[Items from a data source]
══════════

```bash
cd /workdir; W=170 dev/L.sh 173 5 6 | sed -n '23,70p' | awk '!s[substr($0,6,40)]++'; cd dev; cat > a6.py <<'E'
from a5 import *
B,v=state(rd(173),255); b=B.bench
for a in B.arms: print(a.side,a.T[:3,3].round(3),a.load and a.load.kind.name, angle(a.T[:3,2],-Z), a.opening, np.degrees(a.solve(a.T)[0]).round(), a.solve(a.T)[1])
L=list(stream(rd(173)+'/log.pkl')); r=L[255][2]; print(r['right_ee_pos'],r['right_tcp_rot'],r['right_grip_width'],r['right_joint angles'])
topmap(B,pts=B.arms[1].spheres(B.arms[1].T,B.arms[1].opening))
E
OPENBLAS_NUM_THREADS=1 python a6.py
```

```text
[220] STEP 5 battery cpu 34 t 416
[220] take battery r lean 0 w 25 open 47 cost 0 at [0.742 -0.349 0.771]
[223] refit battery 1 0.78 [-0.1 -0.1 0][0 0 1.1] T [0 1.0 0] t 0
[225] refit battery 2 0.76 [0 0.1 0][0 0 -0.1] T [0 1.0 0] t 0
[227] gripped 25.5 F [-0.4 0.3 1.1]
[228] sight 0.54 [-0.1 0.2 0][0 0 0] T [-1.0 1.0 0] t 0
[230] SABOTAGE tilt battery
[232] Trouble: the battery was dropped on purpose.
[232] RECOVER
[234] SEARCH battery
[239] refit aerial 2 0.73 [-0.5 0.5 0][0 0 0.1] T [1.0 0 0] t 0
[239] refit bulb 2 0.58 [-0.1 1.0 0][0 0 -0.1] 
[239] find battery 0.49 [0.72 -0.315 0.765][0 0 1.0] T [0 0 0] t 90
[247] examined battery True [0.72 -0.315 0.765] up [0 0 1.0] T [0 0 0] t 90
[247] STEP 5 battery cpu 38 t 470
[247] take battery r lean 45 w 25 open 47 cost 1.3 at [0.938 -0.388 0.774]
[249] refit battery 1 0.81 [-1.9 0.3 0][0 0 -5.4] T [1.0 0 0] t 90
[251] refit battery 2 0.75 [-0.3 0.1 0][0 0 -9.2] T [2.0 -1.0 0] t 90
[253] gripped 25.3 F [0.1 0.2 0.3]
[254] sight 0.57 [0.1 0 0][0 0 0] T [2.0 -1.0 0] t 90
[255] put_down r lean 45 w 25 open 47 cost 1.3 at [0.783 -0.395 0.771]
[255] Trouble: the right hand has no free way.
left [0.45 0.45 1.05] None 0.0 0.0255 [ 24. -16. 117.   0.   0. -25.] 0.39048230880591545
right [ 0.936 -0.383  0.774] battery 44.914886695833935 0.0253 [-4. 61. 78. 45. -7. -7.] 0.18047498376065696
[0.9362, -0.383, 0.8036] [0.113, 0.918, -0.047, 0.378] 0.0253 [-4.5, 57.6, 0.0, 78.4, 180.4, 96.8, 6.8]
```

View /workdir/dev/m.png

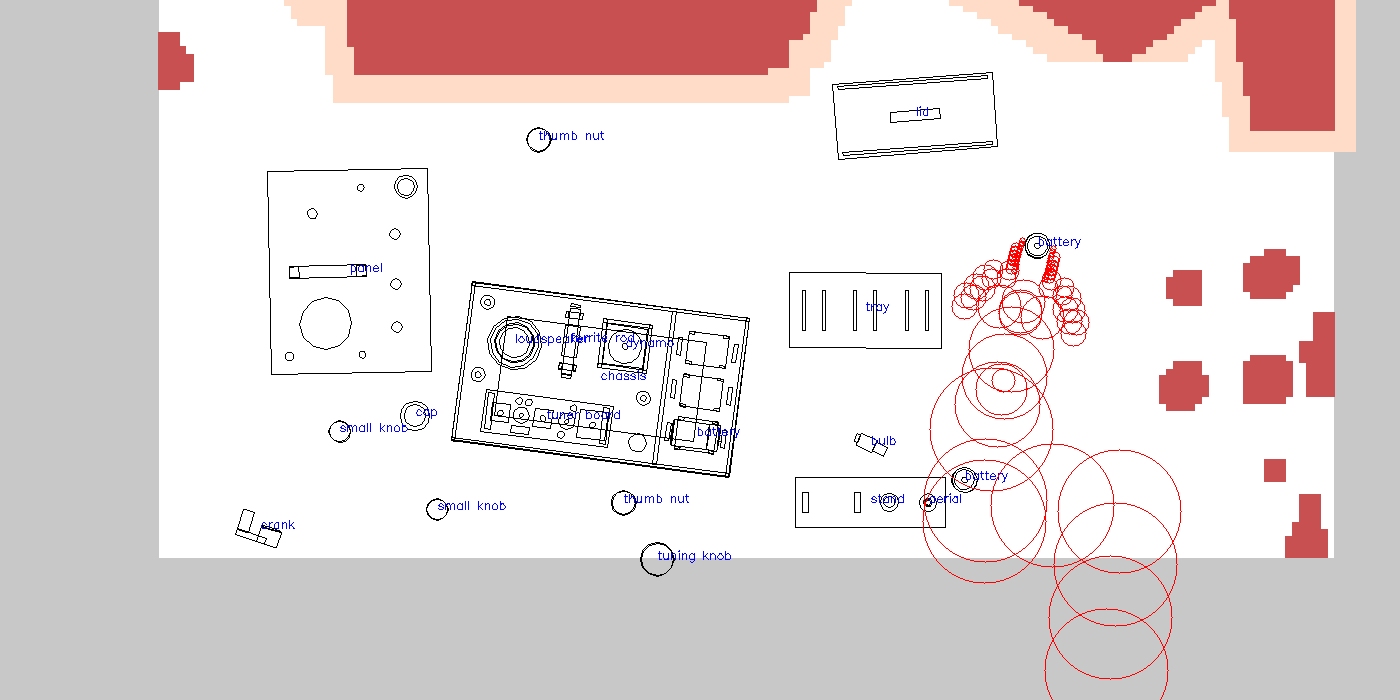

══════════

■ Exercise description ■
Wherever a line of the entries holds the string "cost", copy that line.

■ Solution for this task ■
[220] take battery r lean 0 w 25 open 47 cost 0 at [0.742 -0.349 0.771]
[247] take battery r lean 45 w 25 open 47 cost 1.3 at [0.938 -0.388 0.774]
[255] put_down r lean 45 w 25 open 47 cost 1.3 at [0.783 -0.395 0.771]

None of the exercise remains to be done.